6. On January 6, 1970, the claimant filed notice of appeal with this Board, and on February 2, 1970,the Board entered an order extending time for acting on the claimant's appeal and directing the filing of an amended notice of appeal. An amended notice of appeal was filed on February 16, 1970, and this Board granted the appeal on February 24, 1970.
7. Appellate proceedings were conducted before the Board of Industrial Insurance Appeals at which time an agreed statement of facts was entered into that the claimant needs an attendant and that the legal interpretation of RCW 51.32.060(5) and RCW 51.36 was at issue. On September 8, 1970, a hearing examiner for this Board entered a Proposed Decision and Order in connection with this appeal. Thereafter, within the period of time provided by law, exceptions were filed and the case referred to the Board for review as provided by RCW 51.52.106.
8. At the time of filing his application for the increased compensation for an attendant on November 20, 1969, the claimant was so physically helpless as to require the services of an attendant, and said condition continued to the time of the hearing of the appeal.
Based upon the foregoing findings of fact, the Board concludes as follows:
- The Board has jurisdiction of the parties and subject matter of this appeal.
- The limiting language of RCW 51.32.060(5) was intended by the legislature to prevent duplication of benefits, and does not preclude  the Department of Labor and Industries from increasing permanent total disability compensation to provide for the services of an attendant where a permanently totally disabled workman is receiving medical care at the discretion of the Director of the Department of Labor and Industries pursuant to RCW 51.36.010, when no attendant is being furnished as a part of that treatment.
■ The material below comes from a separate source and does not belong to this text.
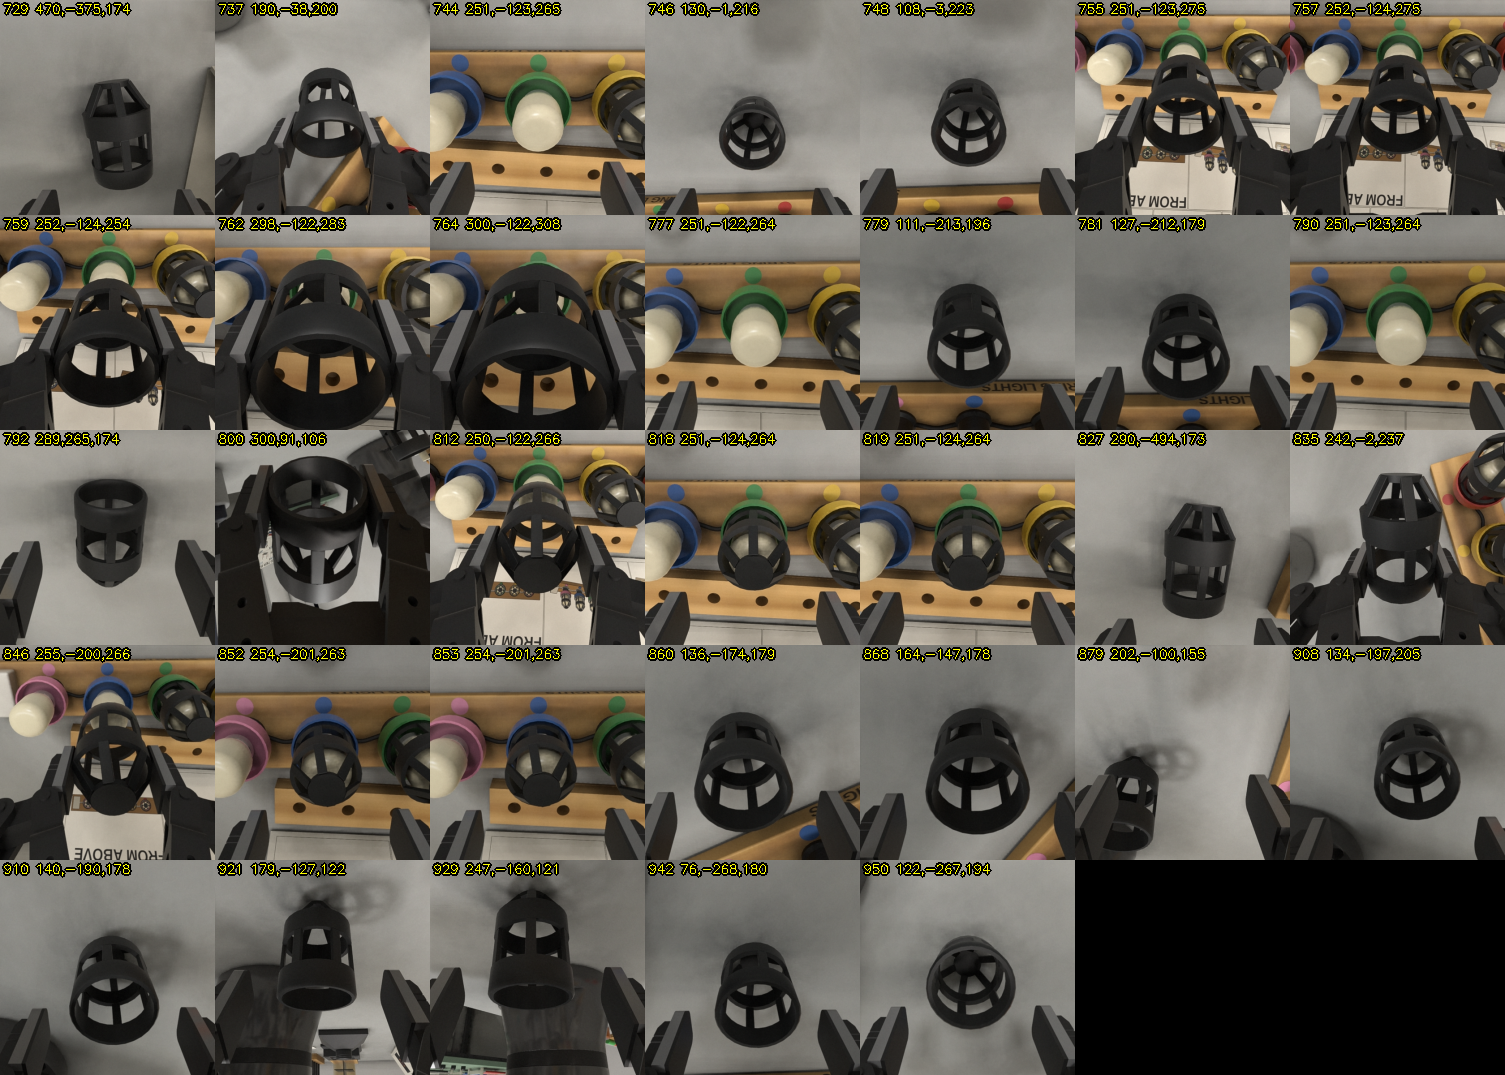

3. The order of the Department of Labor and Industries issued December 24, 1969, is erroneous and must be reversed, and this claim remanded to the Department of Labor and Industries with direction to allow the application for increased compensation for an attendant, effective November 20, 1969.
It is so ORDERED.
Dated this 5th day of November, 1970.
BOARD OF INDUSTRIAL INSURANCE APPEALS
ROBERT C. WETHERHOLTChairperson
R. H. POWELLMember
R. M. GILMOREMember
Revised Code of Washington, Section 51.52.120(2) provides:
"If, on appeal to the board, the order, decision or award of the department is reversed or modified and additional relief is granted to a workman or beneficiary, or in cases where a party other than the workman or beneficiary is the appealing party and the workman's or beneficiary's right to relief is sustained by the board, the board shall fix a reasonable fee for the services of his attorney in proceedings before the board if written application therefore is made by the attorney, workman or beneficiary. In fixing the amount of such attorney's fee, the board shall take into consideration the fee allowed, if any, by the director, for services before the department, and the board may review the fee fixed by said director. Any attorney's fee set by the department or the board may be reviewed by the superior court upon application of such attorney. Where the board, pursuant to this section,  fixes the attorney's fee, it shall be unlawful for an attorney to charge or receive any fee for services before the board in excess of that fee fixed by the board. Any person who violates any provision of this section shall be guilty of a misdemeanor."